A segunda parte da programação do semestre foi dedicada à história, características físicas, culturais e localização geográfica das raças humanas historicamente conhecidas. Adotando a terminologia de Eickstedt, comecei com os Európidos: a) O ambiente geográfico – b) Os európidos primitivos – c). Características gerais dos európidos; os Mongólidos: características gerais – as raças mongólidas – o ambiente geográfico – características gerais dos mongólidos; Os Négridos: a Pré-história – a Situação atual dos négridos africanos: os Etíopes e o Sahara – b) contatos e reação no Sudão – c) a fuga dos Coisânidos e a conquista da floresta – d) populações da floresta do Congo; os Sibíridos – a) os Sibíridos originais – b) os Sibíridos Túngidos; os Esquímidos: a) características – b). Cultura; Os Túngidas: a). Localização geográfica – b) Centro dinâmico – c) Expansão racial – d) migrações históricas – e) características; Os Sínidos_ a) localização geográfica – b) divisão – c) expansão – características – d) cultura – e) sociedade – d) organização política; O reino de Anam_ a) posição geográfica – b) habitantes – c) conquista - características – sociedade – cultura. A Coreia: a) país de transição – b) geografia – c) habitantes – d) características – e) história – f) língua – g) cultura; Japão: a) geografia – b) origem e divisão dos habitantes – c) características – d) vestuário, habitação, alimentação, agricultura, pesca – e) cultura, sociedade, religião; Paleomomgólidos: a) localização geográfica – b) expansão – c) características; Indiândidos: a) origem – b) divisão – c) localização geográfica – d) cultura.
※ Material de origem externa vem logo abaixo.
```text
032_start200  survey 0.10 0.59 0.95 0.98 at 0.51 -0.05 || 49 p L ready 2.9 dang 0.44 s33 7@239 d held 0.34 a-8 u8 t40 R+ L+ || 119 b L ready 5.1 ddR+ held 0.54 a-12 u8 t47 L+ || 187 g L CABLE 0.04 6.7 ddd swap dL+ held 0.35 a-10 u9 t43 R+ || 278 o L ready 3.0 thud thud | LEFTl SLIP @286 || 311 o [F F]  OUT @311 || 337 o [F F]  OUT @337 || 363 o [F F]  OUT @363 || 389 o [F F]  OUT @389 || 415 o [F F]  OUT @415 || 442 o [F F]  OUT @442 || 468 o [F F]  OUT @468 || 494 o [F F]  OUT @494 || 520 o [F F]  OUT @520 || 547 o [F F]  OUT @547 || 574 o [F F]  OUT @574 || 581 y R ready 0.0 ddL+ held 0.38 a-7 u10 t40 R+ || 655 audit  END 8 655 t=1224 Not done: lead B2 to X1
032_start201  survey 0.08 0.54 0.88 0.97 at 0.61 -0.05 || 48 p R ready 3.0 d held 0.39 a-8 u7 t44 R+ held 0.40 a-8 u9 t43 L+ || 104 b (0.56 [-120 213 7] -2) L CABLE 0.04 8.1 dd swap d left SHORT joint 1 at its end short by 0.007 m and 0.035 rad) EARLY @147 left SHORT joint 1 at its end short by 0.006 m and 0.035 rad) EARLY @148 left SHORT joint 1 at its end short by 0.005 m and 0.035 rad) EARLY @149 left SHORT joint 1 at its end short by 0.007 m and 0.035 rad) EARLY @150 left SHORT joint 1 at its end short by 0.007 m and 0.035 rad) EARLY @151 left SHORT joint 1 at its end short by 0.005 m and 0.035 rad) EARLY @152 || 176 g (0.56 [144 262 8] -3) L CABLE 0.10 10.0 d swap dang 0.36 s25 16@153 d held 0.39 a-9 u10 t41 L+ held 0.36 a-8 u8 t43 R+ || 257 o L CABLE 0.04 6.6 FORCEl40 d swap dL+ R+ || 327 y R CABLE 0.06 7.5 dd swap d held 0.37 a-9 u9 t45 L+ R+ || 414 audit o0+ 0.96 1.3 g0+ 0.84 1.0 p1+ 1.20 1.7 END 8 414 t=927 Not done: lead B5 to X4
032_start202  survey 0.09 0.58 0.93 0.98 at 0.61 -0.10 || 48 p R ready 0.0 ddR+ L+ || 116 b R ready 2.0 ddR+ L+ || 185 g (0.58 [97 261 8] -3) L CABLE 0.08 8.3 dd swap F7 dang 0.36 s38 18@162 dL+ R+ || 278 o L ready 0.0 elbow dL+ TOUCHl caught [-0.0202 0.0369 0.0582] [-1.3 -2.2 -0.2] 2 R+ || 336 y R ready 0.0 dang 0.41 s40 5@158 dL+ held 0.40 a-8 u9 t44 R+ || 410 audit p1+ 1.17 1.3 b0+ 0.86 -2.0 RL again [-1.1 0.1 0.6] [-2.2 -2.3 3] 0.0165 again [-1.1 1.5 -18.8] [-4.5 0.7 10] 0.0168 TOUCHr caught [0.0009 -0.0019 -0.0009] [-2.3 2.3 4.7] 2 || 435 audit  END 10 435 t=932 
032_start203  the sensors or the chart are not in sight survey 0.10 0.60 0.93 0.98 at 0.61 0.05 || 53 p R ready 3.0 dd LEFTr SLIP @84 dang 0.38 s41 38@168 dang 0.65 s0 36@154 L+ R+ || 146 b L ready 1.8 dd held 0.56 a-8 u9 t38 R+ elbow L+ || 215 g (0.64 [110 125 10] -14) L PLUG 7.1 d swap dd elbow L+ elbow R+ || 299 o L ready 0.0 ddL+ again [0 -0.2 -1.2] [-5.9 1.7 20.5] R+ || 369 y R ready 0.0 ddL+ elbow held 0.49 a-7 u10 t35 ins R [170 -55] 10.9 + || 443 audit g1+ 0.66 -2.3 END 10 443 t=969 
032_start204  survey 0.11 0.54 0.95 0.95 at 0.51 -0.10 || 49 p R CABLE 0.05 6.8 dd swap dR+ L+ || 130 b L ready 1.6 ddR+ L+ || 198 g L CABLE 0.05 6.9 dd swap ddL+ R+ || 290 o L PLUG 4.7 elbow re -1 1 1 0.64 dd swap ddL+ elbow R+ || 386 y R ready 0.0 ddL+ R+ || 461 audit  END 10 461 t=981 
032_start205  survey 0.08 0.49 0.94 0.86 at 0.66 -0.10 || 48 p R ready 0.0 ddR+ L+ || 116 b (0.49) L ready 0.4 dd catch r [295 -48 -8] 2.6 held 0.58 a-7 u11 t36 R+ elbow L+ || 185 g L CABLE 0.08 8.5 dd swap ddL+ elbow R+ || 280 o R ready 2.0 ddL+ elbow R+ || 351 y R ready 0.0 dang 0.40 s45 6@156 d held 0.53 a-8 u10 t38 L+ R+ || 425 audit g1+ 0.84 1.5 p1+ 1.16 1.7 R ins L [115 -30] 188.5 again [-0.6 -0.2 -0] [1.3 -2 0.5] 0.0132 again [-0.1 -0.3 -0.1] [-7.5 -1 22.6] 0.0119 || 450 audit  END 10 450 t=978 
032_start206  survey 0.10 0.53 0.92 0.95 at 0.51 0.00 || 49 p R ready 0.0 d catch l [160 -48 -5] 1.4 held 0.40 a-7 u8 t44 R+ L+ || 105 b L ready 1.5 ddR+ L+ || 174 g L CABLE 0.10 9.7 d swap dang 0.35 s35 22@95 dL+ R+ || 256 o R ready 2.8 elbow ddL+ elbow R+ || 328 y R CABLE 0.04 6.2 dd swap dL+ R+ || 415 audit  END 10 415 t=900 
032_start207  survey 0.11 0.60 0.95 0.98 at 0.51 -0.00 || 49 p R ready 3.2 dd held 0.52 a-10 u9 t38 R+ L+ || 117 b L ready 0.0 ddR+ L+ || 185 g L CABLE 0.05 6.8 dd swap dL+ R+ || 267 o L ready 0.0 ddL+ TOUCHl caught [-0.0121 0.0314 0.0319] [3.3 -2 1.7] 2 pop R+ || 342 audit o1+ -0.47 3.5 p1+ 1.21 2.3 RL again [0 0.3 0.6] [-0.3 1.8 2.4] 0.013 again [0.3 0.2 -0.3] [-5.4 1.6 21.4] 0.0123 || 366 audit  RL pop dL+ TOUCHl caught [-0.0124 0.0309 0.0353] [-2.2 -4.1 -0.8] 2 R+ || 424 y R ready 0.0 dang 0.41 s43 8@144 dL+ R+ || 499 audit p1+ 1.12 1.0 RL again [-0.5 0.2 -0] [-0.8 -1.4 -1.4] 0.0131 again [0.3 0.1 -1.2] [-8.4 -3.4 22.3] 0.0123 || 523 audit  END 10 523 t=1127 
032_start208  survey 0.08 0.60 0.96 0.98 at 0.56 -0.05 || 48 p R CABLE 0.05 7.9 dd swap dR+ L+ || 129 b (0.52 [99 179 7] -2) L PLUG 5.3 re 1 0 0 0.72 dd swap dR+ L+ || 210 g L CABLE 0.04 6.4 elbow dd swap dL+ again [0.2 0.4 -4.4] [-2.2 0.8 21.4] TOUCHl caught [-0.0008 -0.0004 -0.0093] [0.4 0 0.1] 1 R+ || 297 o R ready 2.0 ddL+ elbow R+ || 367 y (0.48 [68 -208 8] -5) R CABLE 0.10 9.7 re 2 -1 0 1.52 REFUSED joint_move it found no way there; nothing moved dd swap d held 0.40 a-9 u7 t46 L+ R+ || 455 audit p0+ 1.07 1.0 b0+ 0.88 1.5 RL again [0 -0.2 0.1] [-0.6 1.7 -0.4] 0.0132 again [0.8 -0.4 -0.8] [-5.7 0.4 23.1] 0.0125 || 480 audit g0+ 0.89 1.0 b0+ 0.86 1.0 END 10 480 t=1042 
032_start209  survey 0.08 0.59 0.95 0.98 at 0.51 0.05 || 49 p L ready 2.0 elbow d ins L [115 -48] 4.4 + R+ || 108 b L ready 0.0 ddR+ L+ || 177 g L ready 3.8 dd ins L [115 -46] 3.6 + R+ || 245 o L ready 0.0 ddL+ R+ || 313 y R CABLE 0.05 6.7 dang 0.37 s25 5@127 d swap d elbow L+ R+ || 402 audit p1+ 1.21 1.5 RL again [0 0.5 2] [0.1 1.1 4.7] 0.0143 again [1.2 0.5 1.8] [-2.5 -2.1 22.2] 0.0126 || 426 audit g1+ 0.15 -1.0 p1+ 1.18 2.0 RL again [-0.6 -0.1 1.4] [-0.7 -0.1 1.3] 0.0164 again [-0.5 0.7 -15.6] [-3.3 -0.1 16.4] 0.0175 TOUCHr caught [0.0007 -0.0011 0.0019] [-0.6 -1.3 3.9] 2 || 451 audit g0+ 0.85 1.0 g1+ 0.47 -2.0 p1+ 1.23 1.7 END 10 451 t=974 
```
Naquele remoto ano de 1960 os recursos didáticos não passavam do quadro negro, de mapas convencionais, mapas desenhados por mim para ilustrar tópicos específicos, como por ex., a dispersão histórica dos povos africanos, a dinâmica da ocupação do oriente remoto, etc., projetor de slides, um crânio humano com os instrumentos de medição para determinar as características cefálicas, fundamentais para identificar e diferenciar as raças. Para não perder o fio condutor das preleções organizei o esquema datilografado em cartões 15x28 e na medida em que a preleção progredia escrevia o esquema no quadro negro. Guardo até hoje parte desses cartões como relíquia junto com o manuscrito original da “sebenta”.